あの夏の空に掌をかざして
 連れてこられたのは、最近若者に流行っている古着屋さん。人気過ぎて、他にも店舗ができたらしい。


「え、えーと、それ全部着るの?」


 到着するやいなや、楓はあたしをほっぽって、服選びに熱中してしまった。そして今の状況だ。楓の両手には、抱えきれないほどの衣類があった。


「当たり前でしょ!早く試着室行って!」


 楓に圧されて試着室に入る。楓が抱えてきた服は、試着室のハンガー掛けにも収まりきらない。


 一つため息をついて、着替え始める。


 こんな多かったらいつ選ぶの終わるのかな…。外には、まだいっぱい服持ってる楓いるし…。はぁ。



***




「お会計ありがとうございましたー」


 結局、服選びは三時間ぐらいかかって、楓の着せ替え人形タイムが漸く終わり、やっと服を買うことができた。


 何故かホクホクしている楓とは違って、あたしは精神的ダメージが凄まじい。


 でも、楓のお陰で、デートに行くための服が買えたからな。感謝しないとね!


 隣を歩く楓を呼び止めて、あたしは精一杯の感謝の気持ちを言葉にする。


「ありがと楓…楓がいなかったら、あたし今日も何も出来なかったと思う、ありがとう!大好きだよ!」


 思いっきり笑顔で楓を見上げると、楓は頬をうっすらと赤く染めて、照れ隠しなのか、「あかりがそんな事いうなんて、明日は槍でも降るんじゃない?」なんて言ってるけど、顔は嬉しそうだ。
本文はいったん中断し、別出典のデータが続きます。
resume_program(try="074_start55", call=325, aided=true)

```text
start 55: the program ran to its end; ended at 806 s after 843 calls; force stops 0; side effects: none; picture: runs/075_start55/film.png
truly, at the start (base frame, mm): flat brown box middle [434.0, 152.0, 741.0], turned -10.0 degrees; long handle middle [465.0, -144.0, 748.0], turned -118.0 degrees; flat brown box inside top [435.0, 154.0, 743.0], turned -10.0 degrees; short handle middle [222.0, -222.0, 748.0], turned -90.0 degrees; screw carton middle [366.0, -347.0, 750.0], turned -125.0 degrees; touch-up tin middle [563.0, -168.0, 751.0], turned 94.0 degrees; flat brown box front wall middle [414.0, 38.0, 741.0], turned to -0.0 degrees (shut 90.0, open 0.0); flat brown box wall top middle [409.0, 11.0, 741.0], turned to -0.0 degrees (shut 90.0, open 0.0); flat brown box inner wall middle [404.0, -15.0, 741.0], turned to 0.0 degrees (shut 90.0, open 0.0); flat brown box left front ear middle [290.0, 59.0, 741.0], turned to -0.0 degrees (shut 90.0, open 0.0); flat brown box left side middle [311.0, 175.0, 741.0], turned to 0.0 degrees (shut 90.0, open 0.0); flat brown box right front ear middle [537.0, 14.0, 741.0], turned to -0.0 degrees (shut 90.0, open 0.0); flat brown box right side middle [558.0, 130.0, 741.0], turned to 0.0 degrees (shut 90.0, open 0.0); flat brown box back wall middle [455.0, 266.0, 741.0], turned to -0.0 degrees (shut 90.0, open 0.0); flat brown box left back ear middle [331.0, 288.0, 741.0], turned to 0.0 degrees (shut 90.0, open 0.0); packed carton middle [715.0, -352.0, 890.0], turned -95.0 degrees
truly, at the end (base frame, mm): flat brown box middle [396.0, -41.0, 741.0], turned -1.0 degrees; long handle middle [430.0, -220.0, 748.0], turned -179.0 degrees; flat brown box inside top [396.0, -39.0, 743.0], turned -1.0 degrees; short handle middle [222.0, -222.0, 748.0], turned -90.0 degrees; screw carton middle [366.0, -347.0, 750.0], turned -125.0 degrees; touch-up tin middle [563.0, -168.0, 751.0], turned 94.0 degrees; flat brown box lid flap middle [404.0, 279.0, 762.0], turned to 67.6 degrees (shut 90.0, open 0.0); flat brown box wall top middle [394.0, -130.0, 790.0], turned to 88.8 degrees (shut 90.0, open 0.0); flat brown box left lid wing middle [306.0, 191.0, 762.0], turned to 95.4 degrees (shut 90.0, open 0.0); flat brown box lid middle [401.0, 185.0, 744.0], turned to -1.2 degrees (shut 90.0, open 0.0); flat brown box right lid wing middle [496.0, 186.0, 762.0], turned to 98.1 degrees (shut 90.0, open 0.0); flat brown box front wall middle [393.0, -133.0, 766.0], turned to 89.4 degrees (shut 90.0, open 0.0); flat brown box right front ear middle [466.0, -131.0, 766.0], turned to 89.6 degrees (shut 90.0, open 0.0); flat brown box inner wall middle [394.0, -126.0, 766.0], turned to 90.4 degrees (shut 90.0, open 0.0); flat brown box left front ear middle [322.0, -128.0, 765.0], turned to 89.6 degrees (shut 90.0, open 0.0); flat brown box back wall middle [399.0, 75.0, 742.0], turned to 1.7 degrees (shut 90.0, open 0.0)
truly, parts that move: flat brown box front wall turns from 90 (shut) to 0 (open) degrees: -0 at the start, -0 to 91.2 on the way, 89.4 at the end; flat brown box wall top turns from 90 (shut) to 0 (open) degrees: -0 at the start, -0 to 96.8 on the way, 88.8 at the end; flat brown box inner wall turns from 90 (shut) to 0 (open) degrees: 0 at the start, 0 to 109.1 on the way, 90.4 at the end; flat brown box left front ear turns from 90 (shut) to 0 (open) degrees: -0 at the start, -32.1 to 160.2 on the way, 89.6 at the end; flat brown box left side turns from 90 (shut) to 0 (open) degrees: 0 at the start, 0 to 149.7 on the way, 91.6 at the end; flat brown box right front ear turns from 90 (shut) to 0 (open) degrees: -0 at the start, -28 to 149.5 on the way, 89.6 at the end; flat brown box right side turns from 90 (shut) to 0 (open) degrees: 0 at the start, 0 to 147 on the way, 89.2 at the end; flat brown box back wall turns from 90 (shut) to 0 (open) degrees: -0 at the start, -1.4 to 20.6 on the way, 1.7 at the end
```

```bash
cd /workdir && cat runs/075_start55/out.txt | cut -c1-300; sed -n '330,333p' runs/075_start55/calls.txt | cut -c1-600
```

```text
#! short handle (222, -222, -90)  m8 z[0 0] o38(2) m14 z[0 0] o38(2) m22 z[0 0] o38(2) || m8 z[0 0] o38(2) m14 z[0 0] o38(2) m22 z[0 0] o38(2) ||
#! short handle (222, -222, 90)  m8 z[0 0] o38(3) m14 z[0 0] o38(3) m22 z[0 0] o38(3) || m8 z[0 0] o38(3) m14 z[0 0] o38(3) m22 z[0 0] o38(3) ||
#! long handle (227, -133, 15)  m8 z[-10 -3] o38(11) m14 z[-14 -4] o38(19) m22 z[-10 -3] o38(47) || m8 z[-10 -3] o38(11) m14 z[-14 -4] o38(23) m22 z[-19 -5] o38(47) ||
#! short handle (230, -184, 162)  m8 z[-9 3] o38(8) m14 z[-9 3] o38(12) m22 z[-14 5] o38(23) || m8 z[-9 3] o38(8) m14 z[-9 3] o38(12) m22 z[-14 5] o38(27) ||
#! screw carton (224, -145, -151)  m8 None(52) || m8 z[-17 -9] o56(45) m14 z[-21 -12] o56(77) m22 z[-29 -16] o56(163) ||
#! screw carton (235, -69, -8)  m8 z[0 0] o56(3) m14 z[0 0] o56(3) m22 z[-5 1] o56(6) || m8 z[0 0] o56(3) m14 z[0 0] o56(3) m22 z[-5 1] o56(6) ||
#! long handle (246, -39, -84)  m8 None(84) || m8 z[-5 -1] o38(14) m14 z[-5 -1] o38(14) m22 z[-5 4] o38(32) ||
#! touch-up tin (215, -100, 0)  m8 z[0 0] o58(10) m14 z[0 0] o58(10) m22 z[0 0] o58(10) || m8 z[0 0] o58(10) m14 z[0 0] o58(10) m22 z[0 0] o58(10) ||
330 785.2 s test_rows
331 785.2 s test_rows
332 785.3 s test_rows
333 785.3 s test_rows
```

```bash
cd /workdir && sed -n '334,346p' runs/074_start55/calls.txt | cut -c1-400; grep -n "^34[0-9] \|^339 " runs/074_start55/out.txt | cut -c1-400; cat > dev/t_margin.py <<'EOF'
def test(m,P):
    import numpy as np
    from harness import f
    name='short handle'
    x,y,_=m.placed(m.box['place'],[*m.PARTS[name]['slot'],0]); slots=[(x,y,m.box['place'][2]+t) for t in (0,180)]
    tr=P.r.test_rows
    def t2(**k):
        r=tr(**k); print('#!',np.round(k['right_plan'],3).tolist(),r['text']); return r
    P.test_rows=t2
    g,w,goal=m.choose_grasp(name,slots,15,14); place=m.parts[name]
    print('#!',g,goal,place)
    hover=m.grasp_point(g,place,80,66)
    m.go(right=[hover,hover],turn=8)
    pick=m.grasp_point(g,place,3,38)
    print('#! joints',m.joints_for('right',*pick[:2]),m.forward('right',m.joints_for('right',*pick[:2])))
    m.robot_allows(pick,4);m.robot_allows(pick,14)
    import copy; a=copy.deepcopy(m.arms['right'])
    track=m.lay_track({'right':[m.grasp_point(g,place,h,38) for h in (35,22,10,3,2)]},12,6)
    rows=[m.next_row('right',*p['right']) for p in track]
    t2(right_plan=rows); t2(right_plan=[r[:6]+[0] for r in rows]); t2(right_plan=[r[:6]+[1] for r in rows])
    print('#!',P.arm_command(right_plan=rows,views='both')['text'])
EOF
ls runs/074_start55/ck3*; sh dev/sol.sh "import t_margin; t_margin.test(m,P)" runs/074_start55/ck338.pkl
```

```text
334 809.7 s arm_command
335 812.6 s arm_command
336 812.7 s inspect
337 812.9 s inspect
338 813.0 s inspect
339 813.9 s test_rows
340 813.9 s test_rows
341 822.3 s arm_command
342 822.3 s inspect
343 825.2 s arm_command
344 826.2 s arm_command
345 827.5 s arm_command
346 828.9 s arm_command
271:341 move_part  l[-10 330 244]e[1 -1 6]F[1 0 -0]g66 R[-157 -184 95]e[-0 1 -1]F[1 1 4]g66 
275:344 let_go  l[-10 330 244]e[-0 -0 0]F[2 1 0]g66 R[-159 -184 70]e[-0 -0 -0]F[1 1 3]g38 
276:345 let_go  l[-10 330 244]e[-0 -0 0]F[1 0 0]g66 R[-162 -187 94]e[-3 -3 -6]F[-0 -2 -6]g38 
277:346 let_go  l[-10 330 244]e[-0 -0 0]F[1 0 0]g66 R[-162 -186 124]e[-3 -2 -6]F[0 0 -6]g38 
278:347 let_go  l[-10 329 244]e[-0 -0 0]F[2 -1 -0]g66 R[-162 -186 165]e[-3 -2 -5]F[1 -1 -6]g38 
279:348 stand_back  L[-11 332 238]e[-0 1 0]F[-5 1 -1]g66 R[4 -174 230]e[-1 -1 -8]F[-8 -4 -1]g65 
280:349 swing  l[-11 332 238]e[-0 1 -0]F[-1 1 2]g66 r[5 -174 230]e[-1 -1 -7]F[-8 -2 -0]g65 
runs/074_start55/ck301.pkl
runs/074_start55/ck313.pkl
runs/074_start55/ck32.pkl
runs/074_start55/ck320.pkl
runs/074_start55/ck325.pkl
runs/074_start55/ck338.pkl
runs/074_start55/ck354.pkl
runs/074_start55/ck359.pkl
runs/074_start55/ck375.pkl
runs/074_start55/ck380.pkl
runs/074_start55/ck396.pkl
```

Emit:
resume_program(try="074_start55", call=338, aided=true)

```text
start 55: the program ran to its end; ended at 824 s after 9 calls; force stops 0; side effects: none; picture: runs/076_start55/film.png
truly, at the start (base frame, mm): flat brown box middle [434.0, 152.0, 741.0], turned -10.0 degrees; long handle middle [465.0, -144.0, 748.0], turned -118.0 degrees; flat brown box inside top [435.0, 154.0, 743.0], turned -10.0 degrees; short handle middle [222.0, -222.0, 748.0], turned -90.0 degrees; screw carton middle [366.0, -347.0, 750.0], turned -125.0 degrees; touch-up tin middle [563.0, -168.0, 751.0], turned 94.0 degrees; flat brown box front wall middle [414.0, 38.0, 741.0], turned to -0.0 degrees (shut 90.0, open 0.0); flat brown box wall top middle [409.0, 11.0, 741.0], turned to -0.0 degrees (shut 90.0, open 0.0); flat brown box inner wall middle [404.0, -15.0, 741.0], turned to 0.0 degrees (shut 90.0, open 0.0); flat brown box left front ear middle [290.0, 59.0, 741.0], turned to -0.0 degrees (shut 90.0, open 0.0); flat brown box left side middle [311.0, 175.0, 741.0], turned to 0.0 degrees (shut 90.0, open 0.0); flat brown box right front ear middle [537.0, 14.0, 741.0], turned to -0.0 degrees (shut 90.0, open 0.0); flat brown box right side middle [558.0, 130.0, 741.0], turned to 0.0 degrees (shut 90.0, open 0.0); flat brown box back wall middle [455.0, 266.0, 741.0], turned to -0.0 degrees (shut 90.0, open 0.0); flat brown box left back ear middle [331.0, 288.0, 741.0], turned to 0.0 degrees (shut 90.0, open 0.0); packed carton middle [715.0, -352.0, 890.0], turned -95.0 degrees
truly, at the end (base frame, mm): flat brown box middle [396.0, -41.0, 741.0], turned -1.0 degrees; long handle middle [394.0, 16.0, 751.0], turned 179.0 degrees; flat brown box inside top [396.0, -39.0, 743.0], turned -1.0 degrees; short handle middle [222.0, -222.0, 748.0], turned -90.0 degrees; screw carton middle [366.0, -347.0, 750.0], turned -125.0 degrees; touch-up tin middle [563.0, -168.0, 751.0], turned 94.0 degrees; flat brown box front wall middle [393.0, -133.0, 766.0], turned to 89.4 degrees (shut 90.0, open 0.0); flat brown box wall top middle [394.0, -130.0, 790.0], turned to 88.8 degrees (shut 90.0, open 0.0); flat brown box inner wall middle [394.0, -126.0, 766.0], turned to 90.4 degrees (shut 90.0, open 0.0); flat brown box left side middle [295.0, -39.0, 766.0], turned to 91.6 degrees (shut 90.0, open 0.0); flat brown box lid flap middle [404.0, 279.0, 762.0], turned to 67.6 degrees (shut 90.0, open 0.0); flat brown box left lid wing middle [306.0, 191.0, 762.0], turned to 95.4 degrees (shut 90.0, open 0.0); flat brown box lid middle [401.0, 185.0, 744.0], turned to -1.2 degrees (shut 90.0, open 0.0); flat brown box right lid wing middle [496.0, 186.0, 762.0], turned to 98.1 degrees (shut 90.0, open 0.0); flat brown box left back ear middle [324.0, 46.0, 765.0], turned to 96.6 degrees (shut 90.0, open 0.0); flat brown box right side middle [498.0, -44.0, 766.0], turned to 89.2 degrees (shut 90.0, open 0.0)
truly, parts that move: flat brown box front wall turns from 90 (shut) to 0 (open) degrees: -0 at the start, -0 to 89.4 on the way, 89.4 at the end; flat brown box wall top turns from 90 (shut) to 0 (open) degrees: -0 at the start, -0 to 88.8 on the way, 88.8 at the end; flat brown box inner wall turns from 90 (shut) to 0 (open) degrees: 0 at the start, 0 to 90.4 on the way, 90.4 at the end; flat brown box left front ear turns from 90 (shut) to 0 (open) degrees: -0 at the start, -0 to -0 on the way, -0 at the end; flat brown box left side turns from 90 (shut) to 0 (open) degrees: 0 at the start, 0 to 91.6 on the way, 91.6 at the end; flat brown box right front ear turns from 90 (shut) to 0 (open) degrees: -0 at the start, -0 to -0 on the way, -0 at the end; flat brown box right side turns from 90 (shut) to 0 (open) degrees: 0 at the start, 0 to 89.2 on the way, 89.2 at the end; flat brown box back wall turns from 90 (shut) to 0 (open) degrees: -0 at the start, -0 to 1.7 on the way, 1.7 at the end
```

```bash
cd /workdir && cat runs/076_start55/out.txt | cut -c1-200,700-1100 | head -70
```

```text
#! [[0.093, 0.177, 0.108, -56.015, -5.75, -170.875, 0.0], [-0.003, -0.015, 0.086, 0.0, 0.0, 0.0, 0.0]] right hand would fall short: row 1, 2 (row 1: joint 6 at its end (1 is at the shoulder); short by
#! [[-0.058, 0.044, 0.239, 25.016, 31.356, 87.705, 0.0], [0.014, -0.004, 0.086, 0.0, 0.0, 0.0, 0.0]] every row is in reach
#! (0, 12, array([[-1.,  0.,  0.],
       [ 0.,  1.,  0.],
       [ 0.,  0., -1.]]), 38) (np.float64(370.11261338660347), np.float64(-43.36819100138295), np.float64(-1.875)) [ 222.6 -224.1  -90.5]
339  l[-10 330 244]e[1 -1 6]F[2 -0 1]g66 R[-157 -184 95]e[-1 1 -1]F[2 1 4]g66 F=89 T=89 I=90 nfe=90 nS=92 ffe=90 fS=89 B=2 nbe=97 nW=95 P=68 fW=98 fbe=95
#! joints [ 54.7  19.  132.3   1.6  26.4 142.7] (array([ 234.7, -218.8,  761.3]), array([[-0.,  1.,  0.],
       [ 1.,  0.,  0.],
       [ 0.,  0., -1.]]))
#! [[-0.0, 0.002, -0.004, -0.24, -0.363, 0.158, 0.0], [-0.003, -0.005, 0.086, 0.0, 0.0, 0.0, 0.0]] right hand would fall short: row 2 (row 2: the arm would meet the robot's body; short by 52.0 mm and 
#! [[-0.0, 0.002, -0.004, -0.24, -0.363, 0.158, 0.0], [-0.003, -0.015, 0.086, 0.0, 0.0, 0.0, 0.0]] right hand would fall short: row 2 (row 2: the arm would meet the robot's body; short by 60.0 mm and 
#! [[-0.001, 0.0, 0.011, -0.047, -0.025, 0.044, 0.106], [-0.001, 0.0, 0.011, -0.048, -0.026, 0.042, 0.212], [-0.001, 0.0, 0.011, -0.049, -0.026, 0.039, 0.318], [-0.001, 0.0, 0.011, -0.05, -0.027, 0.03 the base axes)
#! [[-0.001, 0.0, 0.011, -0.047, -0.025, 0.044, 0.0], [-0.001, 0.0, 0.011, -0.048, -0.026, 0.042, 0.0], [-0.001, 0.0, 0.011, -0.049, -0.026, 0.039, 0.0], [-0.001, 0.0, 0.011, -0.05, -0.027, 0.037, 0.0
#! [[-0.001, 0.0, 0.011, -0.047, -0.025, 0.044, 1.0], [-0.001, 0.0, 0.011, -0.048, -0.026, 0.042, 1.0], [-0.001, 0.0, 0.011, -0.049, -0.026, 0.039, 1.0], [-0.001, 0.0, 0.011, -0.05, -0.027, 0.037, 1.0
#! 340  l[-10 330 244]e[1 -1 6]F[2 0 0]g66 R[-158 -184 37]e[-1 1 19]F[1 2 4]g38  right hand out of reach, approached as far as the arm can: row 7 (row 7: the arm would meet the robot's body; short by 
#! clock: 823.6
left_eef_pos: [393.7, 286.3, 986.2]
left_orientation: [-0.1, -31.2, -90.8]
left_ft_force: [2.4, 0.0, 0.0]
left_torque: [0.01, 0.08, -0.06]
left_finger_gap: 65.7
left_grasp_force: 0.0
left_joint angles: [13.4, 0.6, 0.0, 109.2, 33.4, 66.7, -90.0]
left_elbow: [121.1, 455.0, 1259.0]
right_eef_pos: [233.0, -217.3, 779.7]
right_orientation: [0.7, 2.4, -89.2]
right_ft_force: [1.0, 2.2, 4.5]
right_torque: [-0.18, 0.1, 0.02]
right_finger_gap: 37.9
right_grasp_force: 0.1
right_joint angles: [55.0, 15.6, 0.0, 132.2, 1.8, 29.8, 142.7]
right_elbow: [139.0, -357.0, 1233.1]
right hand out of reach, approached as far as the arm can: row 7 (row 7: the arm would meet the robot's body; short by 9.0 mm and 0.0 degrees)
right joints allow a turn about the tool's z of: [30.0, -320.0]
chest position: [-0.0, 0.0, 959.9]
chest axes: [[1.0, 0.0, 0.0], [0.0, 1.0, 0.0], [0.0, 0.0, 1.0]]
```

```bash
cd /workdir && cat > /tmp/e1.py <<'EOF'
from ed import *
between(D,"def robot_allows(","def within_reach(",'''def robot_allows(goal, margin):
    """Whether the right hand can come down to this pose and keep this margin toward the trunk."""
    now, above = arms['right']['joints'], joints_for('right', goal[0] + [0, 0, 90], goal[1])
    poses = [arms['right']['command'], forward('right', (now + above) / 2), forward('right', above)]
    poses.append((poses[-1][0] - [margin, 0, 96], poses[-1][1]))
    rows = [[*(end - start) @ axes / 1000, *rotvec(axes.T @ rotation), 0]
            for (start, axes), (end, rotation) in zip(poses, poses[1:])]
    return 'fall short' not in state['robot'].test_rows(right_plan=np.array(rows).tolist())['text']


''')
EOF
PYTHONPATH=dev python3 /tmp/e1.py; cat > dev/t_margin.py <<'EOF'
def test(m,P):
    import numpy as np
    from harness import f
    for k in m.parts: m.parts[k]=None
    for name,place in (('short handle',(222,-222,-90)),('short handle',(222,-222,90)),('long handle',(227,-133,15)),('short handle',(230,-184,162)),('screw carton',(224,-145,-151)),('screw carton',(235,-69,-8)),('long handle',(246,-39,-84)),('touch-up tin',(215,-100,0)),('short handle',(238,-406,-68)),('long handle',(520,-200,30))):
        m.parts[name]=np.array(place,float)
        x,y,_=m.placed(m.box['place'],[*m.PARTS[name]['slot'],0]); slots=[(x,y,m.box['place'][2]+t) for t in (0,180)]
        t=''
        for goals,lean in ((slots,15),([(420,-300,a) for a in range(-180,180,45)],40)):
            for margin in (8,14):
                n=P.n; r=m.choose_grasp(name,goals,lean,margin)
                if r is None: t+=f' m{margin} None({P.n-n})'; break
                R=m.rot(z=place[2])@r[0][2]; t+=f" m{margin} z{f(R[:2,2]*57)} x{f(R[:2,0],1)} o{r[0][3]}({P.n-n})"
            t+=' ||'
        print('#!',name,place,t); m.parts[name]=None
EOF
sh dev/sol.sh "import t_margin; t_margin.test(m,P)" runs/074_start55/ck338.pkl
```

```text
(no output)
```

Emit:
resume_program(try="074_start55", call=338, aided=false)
 そんな楓の素直じゃないところも、全部含めて"楓"だから、あたしはえへへと笑うだけで、それ以上何も言わなかった。


「これからどこ行く?」


「カフェ行ってー、ゲーセン行ってー、カラオケ行きたかったけど、もう時間ないよねー」


「いいじゃん!いこいこ!」


 あたし達はそんな話をして、今日は部活も宿題も何もかも忘れて、めいいっぱい楽しむことにした。